Without my grandmothers, would I be a genealogist?
I spent a lot of my childhood with my paternal grandmother, Bessie Frances Faulkenberry Hendrickson, and a lot of my adult years with my maternal grandmother, Nora Roselan Dearing Stout.
Grandma Hendrickson loved telling me stories about how her father was born during the Civil War. According to family legend, the farm house was burned during a raid by Quantrell’s Raiders. The night of the raid, her father was born in the garden. She also told me about her grandfather and how he managed to evade Indians while clearing his field. Those stories have stayed with me for decades.

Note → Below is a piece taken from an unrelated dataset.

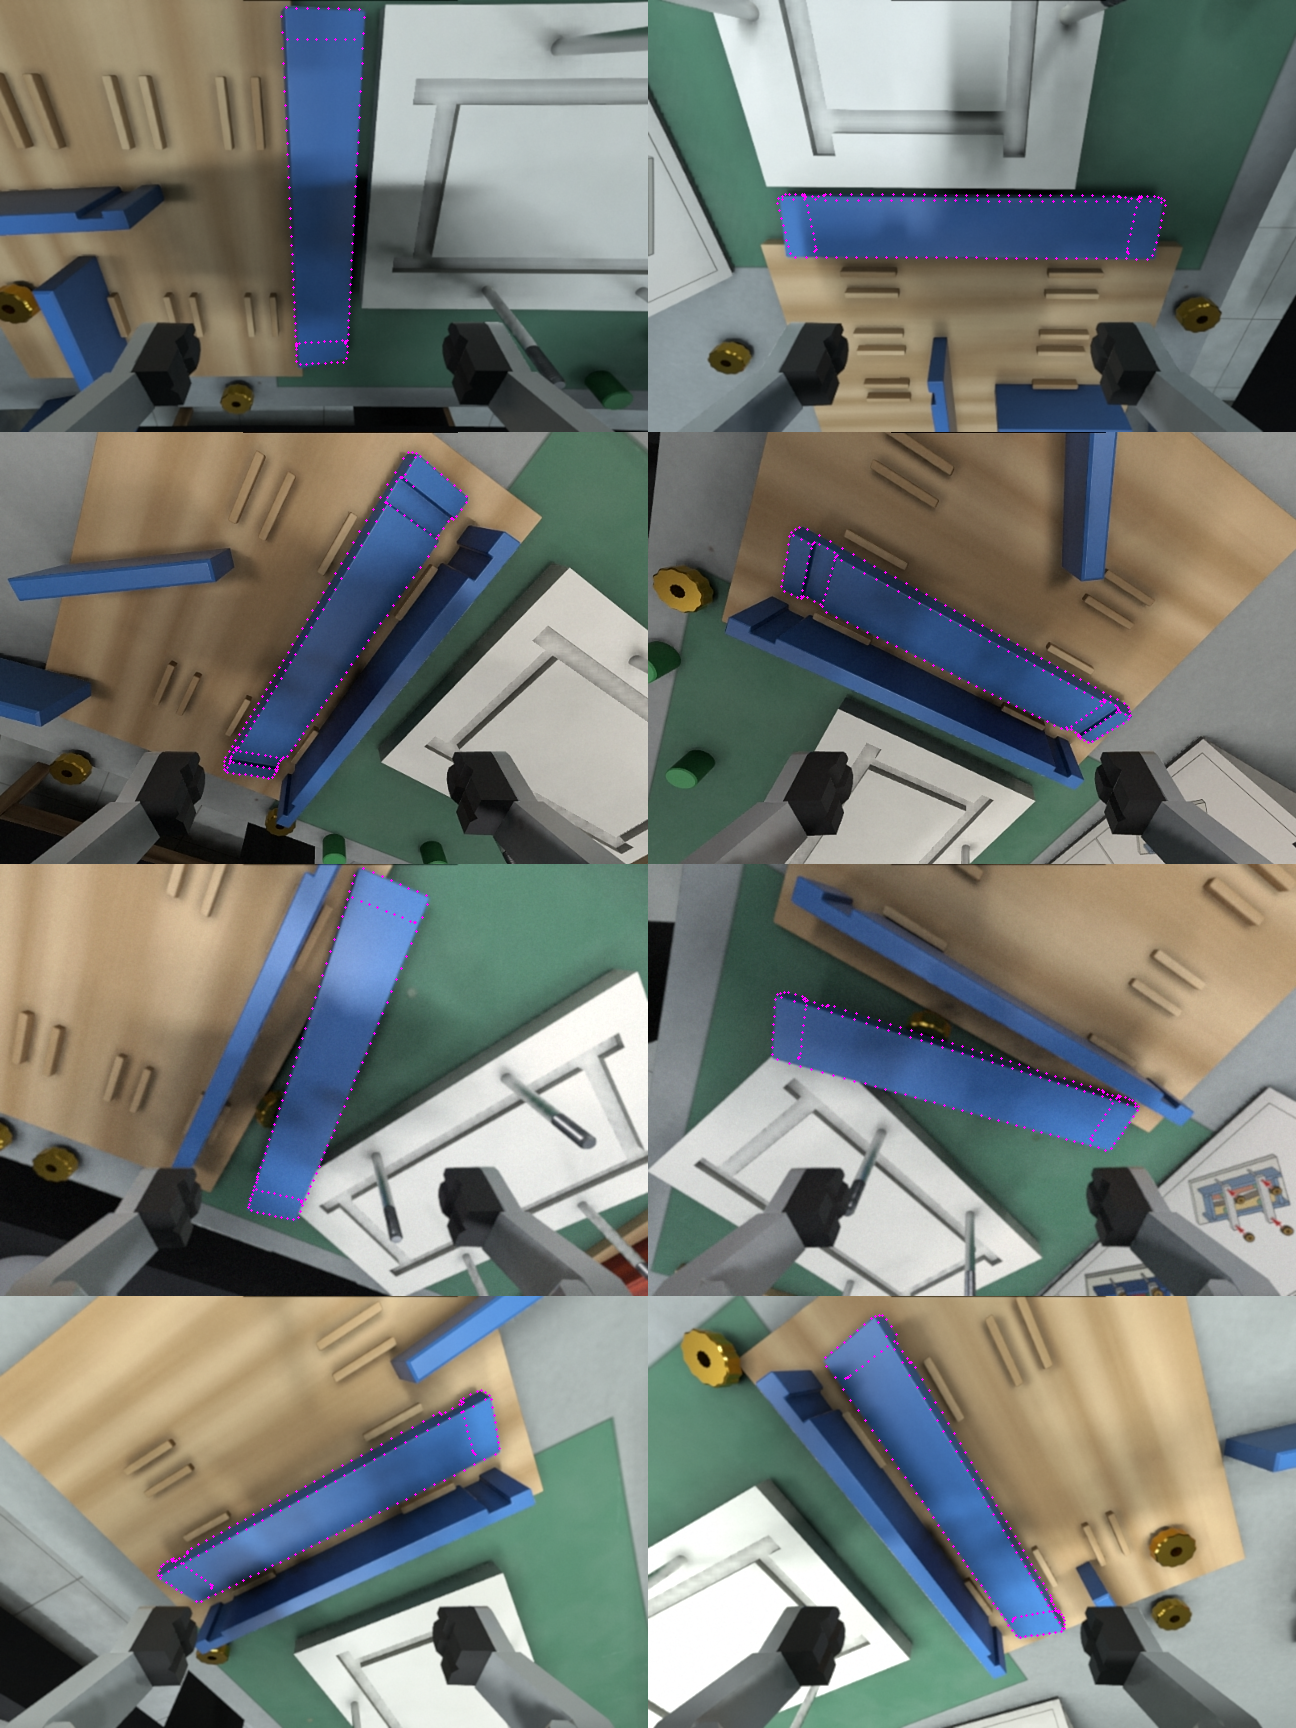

My Grandma Stout told me about her grandfather’s experience in the Civil War and how he had been shot in the knee during the battle of Shiloh. When I was old enough I wrote to the National Archives for his service record and guess what? She was right. He had been wounded in the knee at Shiloh, then sent home for several months of recuperation.
So would I be doing genealogy without my grandmothers’ stories? Who knows.
I just know that to this day I remember the stories they told me and try to save as many of their stories – and those of other ancestors – as much as possible. It’s the stories that make the people real to me – and I bet it’s the stories that do the same for you.
I’m eternally grateful to my grandmothers. Without them I don’t think I’d be a genealogy author, genealogy researcher, or family story collector.